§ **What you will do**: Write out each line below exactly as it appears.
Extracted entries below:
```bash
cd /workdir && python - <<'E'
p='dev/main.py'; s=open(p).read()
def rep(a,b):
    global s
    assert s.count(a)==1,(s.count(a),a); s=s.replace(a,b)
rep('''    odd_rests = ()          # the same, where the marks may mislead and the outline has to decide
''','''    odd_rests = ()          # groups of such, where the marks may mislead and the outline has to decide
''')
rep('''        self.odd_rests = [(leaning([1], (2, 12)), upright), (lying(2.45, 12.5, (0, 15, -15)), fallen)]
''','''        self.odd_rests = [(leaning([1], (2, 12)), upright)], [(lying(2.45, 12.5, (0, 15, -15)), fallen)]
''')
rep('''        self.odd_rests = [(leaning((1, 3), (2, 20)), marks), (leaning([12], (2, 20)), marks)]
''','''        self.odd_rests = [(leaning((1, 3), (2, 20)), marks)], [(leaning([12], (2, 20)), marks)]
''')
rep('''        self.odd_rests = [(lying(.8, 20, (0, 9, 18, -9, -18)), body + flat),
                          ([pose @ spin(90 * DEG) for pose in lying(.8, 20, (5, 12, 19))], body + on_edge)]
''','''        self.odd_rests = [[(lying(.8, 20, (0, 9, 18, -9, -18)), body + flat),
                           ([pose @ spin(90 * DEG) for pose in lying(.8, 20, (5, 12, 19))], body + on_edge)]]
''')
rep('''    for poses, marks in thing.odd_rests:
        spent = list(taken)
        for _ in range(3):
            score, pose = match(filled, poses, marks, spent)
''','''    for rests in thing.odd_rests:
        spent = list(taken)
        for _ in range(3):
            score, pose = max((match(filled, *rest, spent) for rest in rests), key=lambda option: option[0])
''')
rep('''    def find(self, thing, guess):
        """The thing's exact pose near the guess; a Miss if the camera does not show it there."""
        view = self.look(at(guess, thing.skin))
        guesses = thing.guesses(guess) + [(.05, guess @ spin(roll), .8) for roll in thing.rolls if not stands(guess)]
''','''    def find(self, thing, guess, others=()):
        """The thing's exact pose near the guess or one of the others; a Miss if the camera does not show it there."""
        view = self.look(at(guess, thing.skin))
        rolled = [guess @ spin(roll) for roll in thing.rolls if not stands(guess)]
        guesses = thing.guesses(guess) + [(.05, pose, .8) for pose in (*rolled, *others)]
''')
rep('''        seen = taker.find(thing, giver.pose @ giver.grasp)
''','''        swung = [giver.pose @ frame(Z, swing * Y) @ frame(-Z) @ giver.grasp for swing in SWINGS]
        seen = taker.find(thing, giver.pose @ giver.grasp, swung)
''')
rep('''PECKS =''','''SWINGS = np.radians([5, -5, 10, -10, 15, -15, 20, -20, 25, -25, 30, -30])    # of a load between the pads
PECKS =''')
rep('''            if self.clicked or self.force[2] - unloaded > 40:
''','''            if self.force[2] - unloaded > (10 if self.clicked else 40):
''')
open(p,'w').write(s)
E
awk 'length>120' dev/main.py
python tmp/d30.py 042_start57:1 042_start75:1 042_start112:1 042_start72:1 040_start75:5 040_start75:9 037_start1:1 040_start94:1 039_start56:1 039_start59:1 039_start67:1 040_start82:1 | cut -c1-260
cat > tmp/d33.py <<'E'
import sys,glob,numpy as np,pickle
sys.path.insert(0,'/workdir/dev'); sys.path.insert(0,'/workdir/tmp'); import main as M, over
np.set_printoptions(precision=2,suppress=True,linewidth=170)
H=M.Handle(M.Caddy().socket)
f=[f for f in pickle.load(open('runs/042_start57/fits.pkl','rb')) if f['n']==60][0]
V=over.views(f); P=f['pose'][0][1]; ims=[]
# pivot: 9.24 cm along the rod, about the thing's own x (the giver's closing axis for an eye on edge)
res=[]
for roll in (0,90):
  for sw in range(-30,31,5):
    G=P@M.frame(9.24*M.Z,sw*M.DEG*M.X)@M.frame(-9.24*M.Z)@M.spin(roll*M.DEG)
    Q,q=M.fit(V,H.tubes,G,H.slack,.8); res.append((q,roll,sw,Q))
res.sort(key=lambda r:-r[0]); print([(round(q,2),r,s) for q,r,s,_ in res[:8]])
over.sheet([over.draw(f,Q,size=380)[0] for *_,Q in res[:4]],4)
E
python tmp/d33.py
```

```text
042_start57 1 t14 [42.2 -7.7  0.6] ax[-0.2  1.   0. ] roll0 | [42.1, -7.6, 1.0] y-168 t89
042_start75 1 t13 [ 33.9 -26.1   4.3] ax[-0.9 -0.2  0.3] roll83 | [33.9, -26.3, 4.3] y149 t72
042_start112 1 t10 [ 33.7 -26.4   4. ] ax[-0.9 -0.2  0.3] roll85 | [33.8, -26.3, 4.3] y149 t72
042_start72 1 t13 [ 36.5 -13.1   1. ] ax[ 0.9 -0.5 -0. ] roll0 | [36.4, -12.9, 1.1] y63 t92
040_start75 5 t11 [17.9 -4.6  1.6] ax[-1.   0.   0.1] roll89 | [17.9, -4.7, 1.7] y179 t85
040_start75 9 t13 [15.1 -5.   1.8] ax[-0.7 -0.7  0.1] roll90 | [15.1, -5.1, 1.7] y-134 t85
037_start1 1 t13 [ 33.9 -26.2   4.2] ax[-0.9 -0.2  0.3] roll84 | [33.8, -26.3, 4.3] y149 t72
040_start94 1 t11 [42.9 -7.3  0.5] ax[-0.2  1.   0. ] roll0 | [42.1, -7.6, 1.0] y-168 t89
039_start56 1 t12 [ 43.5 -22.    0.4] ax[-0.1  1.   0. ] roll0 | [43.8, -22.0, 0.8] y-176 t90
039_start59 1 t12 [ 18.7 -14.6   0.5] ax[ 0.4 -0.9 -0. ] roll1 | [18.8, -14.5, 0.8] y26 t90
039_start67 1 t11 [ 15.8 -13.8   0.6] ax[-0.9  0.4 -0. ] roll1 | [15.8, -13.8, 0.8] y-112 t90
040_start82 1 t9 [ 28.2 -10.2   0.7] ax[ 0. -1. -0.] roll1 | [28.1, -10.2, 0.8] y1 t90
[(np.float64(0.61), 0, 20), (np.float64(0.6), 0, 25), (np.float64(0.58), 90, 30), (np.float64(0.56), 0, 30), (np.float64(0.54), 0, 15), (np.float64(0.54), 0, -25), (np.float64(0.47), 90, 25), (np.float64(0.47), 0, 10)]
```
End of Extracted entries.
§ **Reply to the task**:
```bash
cd /workdir && python - <<'E'
p='dev/main.py'; s=open(p).read()
def rep(a,b):
    global s
    assert s.count(a)==1,(s.count(a),a); s=s.replace(a,b)
rep('''    odd_rests = ()          # the same, where the marks may mislead and the outline has to decide
''','''    odd_rests = ()          # groups of such, where the marks may mislead and the outline has to decide
''')
rep('''        self.odd_rests = [(leaning([1], (2, 12)), upright), (lying(2.45, 12.5, (0, 15, -15)), fallen)]
''','''        self.odd_rests = [(leaning([1], (2, 12)), upright)], [(lying(2.45, 12.5, (0, 15, -15)), fallen)]
''')
rep('''        self.odd_rests = [(leaning((1, 3), (2, 20)), marks), (leaning([12], (2, 20)), marks)]
''','''        self.odd_rests = [(leaning((1, 3), (2, 20)), marks)], [(leaning([12], (2, 20)), marks)]
''')
rep('''        self.odd_rests = [(lying(.8, 20, (0, 9, 18, -9, -18)), body + flat),
                          ([pose @ spin(90 * DEG) for pose in lying(.8, 20, (5, 12, 19))], body + on_edge)]
''','''        self.odd_rests = [[(lying(.8, 20, (0, 9, 18, -9, -18)), body + flat),
                           ([pose @ spin(90 * DEG) for pose in lying(.8, 20, (5, 12, 19))], body + on_edge)]]
''')
rep('''    for poses, marks in thing.odd_rests:
        spent = list(taken)
        for _ in range(3):
            score, pose = match(filled, poses, marks, spent)
''','''    for rests in thing.odd_rests:
        spent = list(taken)
        for _ in range(3):
            score, pose = max((match(filled, *rest, spent) for rest in rests), key=lambda option: option[0])
''')
rep('''    def find(self, thing, guess):
        """The thing's exact pose near the guess; a Miss if the camera does not show it there."""
        view = self.look(at(guess, thing.skin))
        guesses = thing.guesses(guess) + [(.05, guess @ spin(roll), .8) for roll in thing.rolls if not stands(guess)]
''','''    def find(self, thing, guess, others=()):
        """The thing's exact pose near the guess or one of the others; a Miss if the camera does not show it there."""
        view = self.look(at(guess, thing.skin))
        rolled = [guess @ spin(roll) for roll in thing.rolls if not stands(guess)]
        guesses = thing.guesses(guess) + [(.05, pose, .8) for pose in (*rolled, *others)]
''')
rep('''        seen = taker.find(thing, giver.pose @ giver.grasp)
''','''        swung = [giver.pose @ frame(Z, swing * Y) @ frame(-Z) @ giver.grasp for swing in SWINGS]
        seen = taker.find(thing, giver.pose @ giver.grasp, swung)
''')
rep('''PECKS =''','''SWINGS = np.radians([5, -5, 10, -10, 15, -15, 20, -20, 25, -25, 30, -30])    # of a load between the pads
PECKS =''')
rep('''            if self.clicked or self.force[2] - unloaded > 40:
''','''            if self.force[2] - unloaded > (10 if self.clicked else 40):
''')
open(p,'w').write(s)
E
awk 'length>120' dev/main.py
python tmp/d30.py 042_start57:1 042_start75:1 042_start112:1 042_start72:1 040_start75:5 040_start75:9 037_start1:1 040_start94:1 039_start56:1 039_start59:1 039_start67:1 040_start82:1 | cut -c1-260
cat > tmp/d33.py <<'E'
import sys,glob,numpy as np,pickle
sys.path.insert(0,'/workdir/dev'); sys.path.insert(0,'/workdir/tmp'); import main as M, over
np.set_printoptions(precision=2,suppress=True,linewidth=170)
H=M.Handle(M.Caddy().socket)
f=[f for f in pickle.load(open('runs/042_start57/fits.pkl','rb')) if f['n']==60][0]
V=over.views(f); P=f['pose'][0][1]; ims=[]
# pivot: 9.24 cm along the rod, about the thing's own x (the giver's closing axis for an eye on edge)
res=[]
for roll in (0,90):
  for sw in range(-30,31,5):
    G=P@M.frame(9.24*M.Z,sw*M.DEG*M.X)@M.frame(-9.24*M.Z)@M.spin(roll*M.DEG)
    Q,q=M.fit(V,H.tubes,G,H.slack,.8); res.append((q,roll,sw,Q))
res.sort(key=lambda r:-r[0]); print([(round(q,2),r,s) for q,r,s,_ in res[:8]])
over.sheet([over.draw(f,Q,size=380)[0] for *_,Q in res[:4]],4)
E
python tmp/d33.py
```

```text
042_start57 1 t14 [42.2 -7.7  0.6] ax[-0.2  1.   0. ] roll0 | [42.1, -7.6, 1.0] y-168 t89
042_start75 1 t13 [ 33.9 -26.1   4.3] ax[-0.9 -0.2  0.3] roll83 | [33.9, -26.3, 4.3] y149 t72
042_start112 1 t10 [ 33.7 -26.4   4. ] ax[-0.9 -0.2  0.3] roll85 | [33.8, -26.3, 4.3] y149 t72
042_start72 1 t13 [ 36.5 -13.1   1. ] ax[ 0.9 -0.5 -0. ] roll0 | [36.4, -12.9, 1.1] y63 t92
040_start75 5 t11 [17.9 -4.6  1.6] ax[-1.   0.   0.1] roll89 | [17.9, -4.7, 1.7] y179 t85
040_start75 9 t13 [15.1 -5.   1.8] ax[-0.7 -0.7  0.1] roll90 | [15.1, -5.1, 1.7] y-134 t85
037_start1 1 t13 [ 33.9 -26.2   4.2] ax[-0.9 -0.2  0.3] roll84 | [33.8, -26.3, 4.3] y149 t72
040_start94 1 t11 [42.9 -7.3  0.5] ax[-0.2  1.   0. ] roll0 | [42.1, -7.6, 1.0] y-168 t89
039_start56 1 t12 [ 43.5 -22.    0.4] ax[-0.1  1.   0. ] roll0 | [43.8, -22.0, 0.8] y-176 t90
039_start59 1 t12 [ 18.7 -14.6   0.5] ax[ 0.4 -0.9 -0. ] roll1 | [18.8, -14.5, 0.8] y26 t90
039_start67 1 t11 [ 15.8 -13.8   0.6] ax[-0.9  0.4 -0. ] roll1 | [15.8, -13.8, 0.8] y-112 t90
040_start82 1 t9 [ 28.2 -10.2   0.7] ax[ 0. -1. -0.] roll1 | [28.1, -10.2, 0.8] y1 t90
[(np.float64(0.61), 0, 20), (np.float64(0.6), 0, 25), (np.float64(0.58), 90, 30), (np.float64(0.56), 0, 30), (np.float64(0.54), 0, 15), (np.float64(0.54), 0, -25), (np.float64(0.47), 90, 25), (np.float64(0.47), 0, 10)]
```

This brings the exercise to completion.